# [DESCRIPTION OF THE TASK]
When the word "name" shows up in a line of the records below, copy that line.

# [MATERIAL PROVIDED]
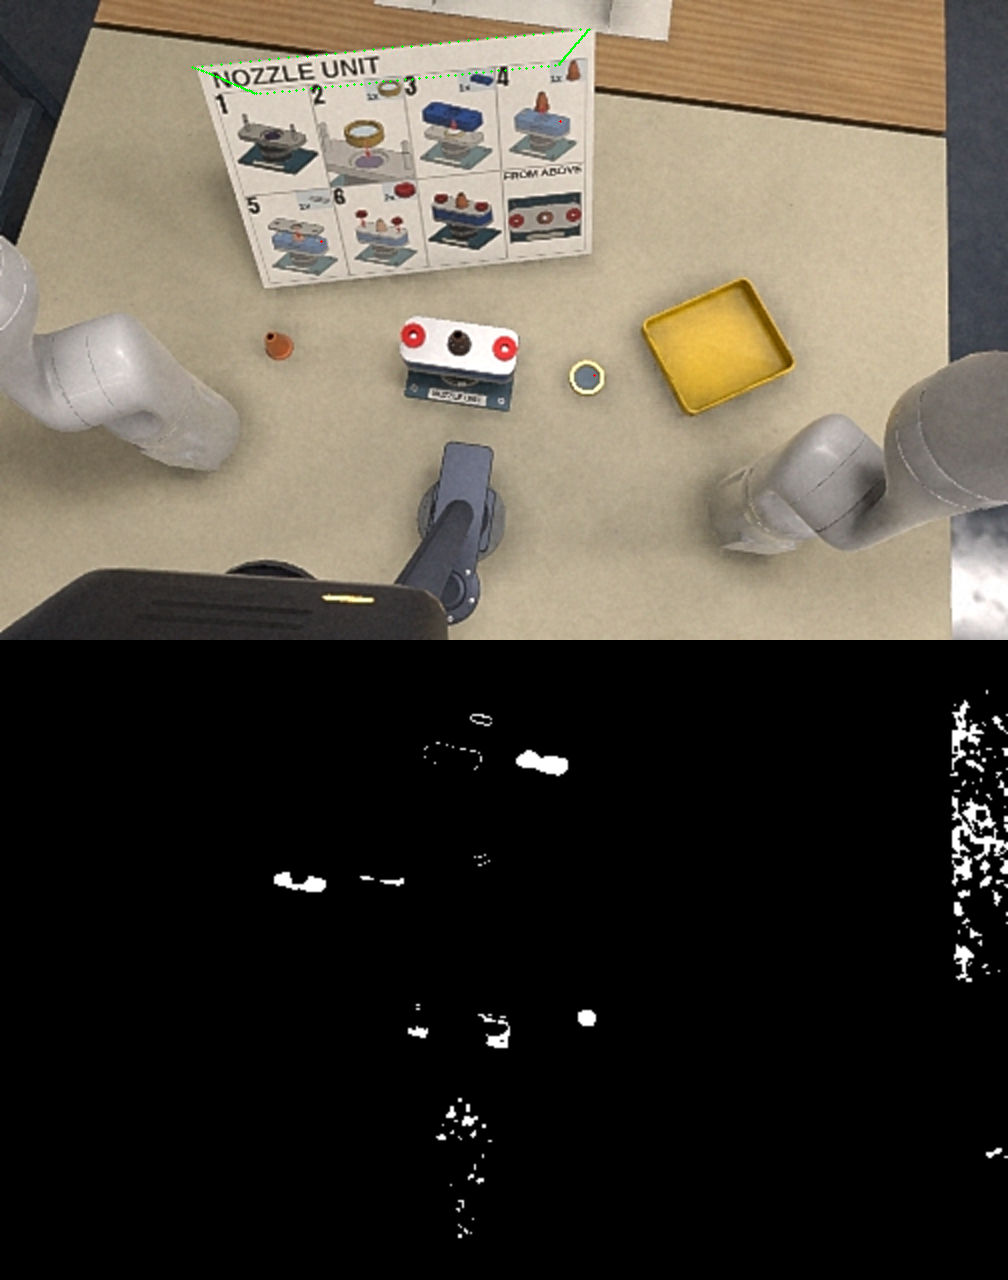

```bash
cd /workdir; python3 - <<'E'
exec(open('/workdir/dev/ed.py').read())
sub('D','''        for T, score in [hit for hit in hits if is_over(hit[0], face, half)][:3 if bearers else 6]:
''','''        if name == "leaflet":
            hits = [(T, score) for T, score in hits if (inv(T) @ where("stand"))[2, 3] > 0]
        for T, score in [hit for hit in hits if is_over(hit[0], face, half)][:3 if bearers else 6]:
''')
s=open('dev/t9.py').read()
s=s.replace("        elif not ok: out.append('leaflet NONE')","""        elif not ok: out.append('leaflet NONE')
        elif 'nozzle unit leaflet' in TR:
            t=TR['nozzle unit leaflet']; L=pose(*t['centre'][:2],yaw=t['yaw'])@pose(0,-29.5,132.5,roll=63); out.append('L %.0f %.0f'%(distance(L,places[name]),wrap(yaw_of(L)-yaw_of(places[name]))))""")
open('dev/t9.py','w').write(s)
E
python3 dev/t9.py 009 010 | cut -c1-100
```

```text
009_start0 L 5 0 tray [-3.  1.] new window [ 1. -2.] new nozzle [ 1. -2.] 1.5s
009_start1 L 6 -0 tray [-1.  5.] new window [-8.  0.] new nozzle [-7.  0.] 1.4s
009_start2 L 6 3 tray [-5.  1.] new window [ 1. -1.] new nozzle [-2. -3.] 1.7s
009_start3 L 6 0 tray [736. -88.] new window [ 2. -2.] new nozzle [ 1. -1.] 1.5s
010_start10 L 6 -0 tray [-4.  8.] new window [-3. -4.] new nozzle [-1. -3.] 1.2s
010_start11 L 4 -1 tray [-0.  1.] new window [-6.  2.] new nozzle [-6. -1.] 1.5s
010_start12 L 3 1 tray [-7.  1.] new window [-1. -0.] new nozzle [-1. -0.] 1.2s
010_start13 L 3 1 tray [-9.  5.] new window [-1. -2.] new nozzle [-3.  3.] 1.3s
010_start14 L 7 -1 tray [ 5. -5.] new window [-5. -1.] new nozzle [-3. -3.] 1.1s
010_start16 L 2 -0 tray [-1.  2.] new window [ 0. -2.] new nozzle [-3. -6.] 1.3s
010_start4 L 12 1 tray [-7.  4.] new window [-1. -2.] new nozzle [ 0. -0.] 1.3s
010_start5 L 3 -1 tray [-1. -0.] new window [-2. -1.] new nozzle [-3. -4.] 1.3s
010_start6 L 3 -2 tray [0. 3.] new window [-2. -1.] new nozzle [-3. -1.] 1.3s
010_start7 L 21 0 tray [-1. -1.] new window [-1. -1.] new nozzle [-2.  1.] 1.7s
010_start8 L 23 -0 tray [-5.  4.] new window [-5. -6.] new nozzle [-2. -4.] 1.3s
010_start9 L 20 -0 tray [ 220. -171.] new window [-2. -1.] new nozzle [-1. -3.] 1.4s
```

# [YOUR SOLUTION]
''','''        if name == "leaflet":
            t=TR['nozzle unit leaflet']; L=pose(*t['centre'][:2],yaw=t['yaw'])@pose(0,-29.5,132.5,roll=63); out.append('L %.0f %.0f'%(distance(L,places[name]),wrap(yaw_of(L)-yaw_of(places[name]))))""")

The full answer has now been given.